Son actionnariat est composé à 36,51 % de Tunisie Leasing et Factoring, 6,54 % du FCP Valeurs Mixtes, et d’un flottant dispersé à hauteur de 56,95 %. Le président actuel est Brahim Anane, et le directeur général Mourad Chemmam.
La société n’avait jamais défrayé la chronique, jusqu’au 13 octobre 2025. La société a publié ce jour-là ses indicateurs et montre des revenus en explosion : 2,573 millions de dinars au 30 septembre 2025 contre 45.918 dinars un an plus tôt.

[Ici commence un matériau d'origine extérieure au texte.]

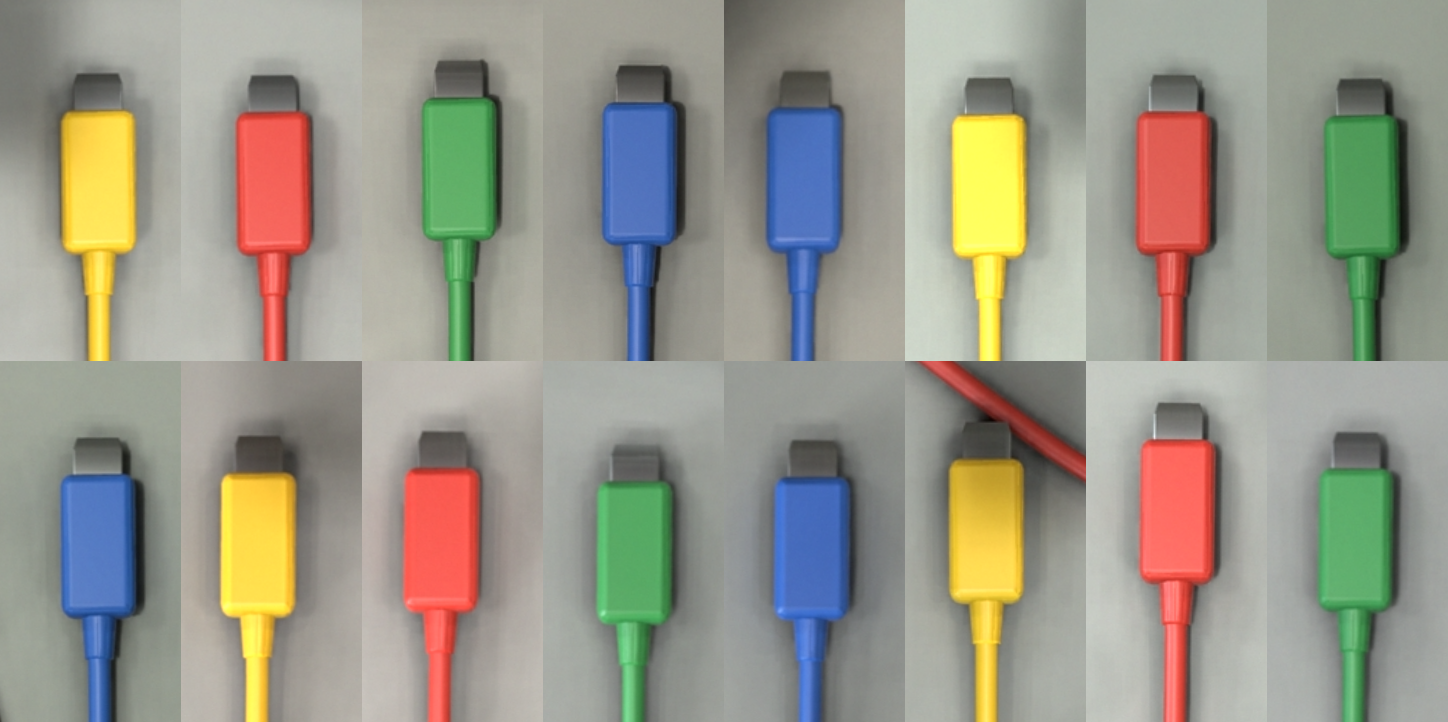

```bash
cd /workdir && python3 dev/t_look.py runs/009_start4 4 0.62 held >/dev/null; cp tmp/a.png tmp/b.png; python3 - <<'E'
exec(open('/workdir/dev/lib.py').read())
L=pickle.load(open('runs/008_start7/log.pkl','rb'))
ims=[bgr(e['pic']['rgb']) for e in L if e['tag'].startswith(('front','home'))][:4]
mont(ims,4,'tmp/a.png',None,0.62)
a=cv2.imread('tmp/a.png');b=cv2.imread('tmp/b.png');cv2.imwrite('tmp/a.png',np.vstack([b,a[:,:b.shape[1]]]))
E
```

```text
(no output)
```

Au 1er trimestre 2025, les revenus étaient de 73.845 dinars et de 231.270 dinars au deuxième trimestre.
Croissance vertigineuse
Dans ses explications sur les raisons de cette envolée des revenus au 3e trimestre 2025, Tunivest a été laconique et expéditive : « les revenus ont connu une hausse significative par rapport aux mêmes périodes de l’exercice 2024, et ce grâce à l’augmentation des dividendes distribués par les sociétés du portefeuille. » Aucun détail sur les sociétés en question, aucune précision justifiant l’augmentation des revenus de 5505% en un an et de 1012% en un trimestre. Sous d’autres cieux, cette croissance vertigineuse est automatiquement accompagnée par une conférence de presse ou, au minimum, d’un communiqué explicatif. Tuninvest s’est suffi de deux lignes à la fin de ses indicateurs.
Ce qui suit prend tout le monde de court.
Selon les données du site spécialisé ilBoursa, l’action franchit les 12 dinars mi-octobre, dépasse les 18 dinars fin octobre, grimpe encore au-dessus de 30 début novembre, avant de culminer à 41,9 dinars fin novembre. Soit +358 % en 24 jours.
Du jamais vu dans l’histoire du titre.
Ce qu’il faut savoir, c’est que dans le métier des sicar, les revenus varient certes selon les performances des participations, mais jamais avec de telles amplitudes. Une hausse de 5 505 % en douze mois n’est pas une simple anomalie : c’est une rupture totale de tendance. En général, un tel bond n’apparaît qu’après une cession majeure ou une opération structurante — deux éléments absents du communiqué de Tuninvest.
L’opération qui jette le trouble
Là où l’affaire bascule, c’est du côté du 6 octobre avec une opération qui jette le trouble, réalisée une semaine avant la publication officielle des indicateurs d’activités par la société.
L’ONG Alert relève l’achat de 14.000 actions, réparties sur vingt transactions, pour près de 126.000 dinars.
Un mois plus tard, la valeur potentielle de ces titres atteint 574.000 dinars.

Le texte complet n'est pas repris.